While this is a river I’ve gone to for solace, healing, hope and a sense of home, it does not offer comfort in a traditional sense. I’ve found the upper section dry when I’ve been in need of water. I’ve been stranded on the opposite bank from camp when a flash flood pushed through on a clear and starry night. I camped for a week with unrelenting 90-degree temperatures in the canyon only to have a wall-to-wall, 100-year flood follow my exit out of the drainage. I’ve sunk to mid-thigh in quicksand, and I’ve had that same sand ruin two water filters. And I’ve loved every minute because they’ve all acted as counterpoint to other, more sublime moments: early-morning tea under Orion’s watchful eye, the salmon-colored glow of sunrise bleeding down sandstone walls, canyon wren song in the air and turkey feathers on the ground, drinking centuries-old water seeping from the canyon wall amongst ferns and box elders and wild mint. My love affair with this place includes the catastrophes and the kindnesses in equal measure.
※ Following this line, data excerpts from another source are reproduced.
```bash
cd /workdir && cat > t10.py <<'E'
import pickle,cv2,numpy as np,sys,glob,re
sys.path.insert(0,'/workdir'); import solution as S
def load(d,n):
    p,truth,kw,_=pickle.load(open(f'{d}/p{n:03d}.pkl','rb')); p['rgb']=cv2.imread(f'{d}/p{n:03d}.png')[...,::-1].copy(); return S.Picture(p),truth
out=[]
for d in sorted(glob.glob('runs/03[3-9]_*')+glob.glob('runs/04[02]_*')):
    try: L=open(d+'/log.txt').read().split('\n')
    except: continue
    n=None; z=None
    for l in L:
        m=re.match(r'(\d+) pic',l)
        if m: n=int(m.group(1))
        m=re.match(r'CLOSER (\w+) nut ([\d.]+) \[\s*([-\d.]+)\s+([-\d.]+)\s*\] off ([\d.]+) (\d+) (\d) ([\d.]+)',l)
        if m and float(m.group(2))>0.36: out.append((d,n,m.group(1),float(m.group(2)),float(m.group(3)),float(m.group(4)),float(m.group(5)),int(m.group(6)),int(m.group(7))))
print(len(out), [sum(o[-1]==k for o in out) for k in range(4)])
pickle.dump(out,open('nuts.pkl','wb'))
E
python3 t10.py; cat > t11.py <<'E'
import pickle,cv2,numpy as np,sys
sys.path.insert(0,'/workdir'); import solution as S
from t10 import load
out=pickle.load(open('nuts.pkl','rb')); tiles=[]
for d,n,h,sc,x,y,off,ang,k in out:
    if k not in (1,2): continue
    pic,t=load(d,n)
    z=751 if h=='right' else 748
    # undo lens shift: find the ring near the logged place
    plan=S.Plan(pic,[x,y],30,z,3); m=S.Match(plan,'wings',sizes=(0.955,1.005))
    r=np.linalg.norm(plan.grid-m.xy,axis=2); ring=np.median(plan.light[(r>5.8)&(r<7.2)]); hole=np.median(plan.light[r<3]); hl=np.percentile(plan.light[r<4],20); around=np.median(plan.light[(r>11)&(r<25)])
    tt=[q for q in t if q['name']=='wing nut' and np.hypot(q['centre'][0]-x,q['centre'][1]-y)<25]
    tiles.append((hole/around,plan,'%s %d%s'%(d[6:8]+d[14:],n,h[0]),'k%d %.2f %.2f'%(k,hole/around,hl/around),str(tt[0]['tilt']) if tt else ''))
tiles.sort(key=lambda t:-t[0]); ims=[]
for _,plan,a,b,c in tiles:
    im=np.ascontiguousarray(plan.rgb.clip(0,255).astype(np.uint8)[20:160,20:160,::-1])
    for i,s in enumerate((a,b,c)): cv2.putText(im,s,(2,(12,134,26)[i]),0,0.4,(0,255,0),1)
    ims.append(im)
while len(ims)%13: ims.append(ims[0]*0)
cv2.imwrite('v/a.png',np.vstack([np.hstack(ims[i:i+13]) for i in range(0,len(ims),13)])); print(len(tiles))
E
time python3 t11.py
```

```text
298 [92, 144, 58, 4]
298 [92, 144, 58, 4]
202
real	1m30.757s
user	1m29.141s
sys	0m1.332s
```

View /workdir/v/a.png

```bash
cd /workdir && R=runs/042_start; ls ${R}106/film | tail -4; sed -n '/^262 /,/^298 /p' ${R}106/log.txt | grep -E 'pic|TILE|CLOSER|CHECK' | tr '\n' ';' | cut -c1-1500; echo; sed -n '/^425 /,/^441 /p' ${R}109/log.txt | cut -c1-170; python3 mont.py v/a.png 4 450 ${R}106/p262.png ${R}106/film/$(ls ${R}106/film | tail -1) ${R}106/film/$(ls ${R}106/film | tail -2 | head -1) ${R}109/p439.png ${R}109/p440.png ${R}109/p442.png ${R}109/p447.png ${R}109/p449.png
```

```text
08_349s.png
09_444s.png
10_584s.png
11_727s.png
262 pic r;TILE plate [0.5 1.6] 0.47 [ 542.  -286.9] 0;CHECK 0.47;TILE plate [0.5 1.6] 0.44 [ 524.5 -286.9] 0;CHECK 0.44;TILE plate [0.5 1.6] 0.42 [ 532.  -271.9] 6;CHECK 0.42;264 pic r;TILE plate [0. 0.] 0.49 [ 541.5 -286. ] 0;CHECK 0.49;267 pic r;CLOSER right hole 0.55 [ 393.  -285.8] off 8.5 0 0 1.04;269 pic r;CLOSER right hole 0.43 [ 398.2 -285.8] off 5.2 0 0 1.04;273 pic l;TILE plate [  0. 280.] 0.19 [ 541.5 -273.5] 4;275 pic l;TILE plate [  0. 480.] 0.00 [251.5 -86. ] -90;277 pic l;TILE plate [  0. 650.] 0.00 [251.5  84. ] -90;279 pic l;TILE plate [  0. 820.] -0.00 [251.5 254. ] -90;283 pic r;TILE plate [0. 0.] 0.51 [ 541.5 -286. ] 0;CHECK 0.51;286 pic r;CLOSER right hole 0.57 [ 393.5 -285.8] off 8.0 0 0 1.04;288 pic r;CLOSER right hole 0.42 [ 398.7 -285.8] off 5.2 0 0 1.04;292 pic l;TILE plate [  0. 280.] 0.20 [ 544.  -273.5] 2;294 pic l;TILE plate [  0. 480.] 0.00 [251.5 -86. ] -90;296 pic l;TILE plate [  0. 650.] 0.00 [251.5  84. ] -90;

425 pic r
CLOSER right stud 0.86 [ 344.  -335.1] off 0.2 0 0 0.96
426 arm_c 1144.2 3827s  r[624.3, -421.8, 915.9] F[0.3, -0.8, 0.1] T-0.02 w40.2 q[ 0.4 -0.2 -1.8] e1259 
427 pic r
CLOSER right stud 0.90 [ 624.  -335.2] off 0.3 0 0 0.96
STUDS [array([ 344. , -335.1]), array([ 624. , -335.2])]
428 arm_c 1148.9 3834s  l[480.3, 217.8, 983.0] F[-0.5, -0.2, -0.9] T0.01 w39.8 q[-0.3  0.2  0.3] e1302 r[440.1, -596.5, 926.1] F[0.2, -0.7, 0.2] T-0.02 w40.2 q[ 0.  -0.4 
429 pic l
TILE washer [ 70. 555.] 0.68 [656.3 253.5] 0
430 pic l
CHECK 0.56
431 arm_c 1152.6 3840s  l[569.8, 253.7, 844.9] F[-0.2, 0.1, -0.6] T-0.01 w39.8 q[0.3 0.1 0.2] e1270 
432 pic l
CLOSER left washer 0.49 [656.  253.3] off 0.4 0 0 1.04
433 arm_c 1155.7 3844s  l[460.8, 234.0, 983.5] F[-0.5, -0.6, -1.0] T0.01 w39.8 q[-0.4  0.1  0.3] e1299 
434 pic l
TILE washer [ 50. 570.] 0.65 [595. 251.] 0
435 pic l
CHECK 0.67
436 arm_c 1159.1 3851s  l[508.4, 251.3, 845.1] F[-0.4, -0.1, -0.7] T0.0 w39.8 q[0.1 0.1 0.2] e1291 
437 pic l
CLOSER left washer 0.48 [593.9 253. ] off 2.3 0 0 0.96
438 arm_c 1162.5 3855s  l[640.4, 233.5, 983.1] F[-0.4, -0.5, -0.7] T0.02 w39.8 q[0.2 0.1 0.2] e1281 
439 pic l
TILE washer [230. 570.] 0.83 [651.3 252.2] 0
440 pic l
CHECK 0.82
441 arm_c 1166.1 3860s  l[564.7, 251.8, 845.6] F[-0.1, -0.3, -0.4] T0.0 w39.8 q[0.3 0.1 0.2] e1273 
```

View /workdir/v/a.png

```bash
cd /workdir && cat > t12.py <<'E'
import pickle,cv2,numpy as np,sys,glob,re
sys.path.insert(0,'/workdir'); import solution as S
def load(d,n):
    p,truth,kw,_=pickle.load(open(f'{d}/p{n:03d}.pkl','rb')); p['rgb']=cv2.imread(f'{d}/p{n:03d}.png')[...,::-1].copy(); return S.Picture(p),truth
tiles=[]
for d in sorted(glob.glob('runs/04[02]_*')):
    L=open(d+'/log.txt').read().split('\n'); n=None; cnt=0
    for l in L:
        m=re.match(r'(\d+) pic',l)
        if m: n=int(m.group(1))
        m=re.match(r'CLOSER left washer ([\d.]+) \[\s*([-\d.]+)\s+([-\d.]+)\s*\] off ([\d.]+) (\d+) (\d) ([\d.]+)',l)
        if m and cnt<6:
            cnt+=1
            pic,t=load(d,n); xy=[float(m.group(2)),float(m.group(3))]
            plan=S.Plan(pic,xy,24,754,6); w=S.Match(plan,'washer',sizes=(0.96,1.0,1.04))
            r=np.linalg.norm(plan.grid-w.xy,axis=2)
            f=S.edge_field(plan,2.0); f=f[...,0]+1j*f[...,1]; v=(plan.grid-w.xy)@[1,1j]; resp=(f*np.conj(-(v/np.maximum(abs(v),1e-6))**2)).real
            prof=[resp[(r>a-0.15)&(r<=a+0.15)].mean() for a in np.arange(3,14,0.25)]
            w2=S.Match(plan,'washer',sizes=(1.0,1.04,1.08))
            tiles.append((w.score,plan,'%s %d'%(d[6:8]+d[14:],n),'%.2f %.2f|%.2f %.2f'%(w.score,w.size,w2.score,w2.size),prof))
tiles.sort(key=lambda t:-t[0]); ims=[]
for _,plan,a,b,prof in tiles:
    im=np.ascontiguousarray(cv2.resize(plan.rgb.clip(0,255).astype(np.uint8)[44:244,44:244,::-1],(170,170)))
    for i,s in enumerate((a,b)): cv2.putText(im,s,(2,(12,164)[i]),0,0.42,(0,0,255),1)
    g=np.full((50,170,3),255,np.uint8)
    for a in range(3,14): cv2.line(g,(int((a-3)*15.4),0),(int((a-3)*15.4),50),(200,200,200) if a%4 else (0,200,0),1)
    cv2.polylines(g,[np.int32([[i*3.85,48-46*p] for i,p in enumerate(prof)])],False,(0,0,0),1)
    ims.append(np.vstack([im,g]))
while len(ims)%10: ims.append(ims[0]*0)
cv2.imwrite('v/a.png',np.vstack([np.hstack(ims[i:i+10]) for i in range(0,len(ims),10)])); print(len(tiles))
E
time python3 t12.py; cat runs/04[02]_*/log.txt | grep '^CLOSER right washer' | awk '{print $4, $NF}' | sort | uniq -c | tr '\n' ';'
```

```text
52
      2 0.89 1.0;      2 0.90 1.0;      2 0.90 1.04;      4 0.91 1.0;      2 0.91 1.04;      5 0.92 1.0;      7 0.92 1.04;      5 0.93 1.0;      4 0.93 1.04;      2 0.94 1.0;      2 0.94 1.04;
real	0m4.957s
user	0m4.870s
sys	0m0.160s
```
As we prepare for 18 days on the Grand, I wonder what kind of relationship I will develop with the canyon. It is a river with so many admirers and managers. Where will my hopes, intentions and affections fit in? I know there will be plenty of chances on this trip for the gods to find amusement in my foibles, but beyond the 22 seconds I will spend in the likes of Lava or Crystal, I am most anticipating the moments that often go untold — whether it be communion with constellations or quicksand — when life’s great questions emerge from encounters with the unexpected.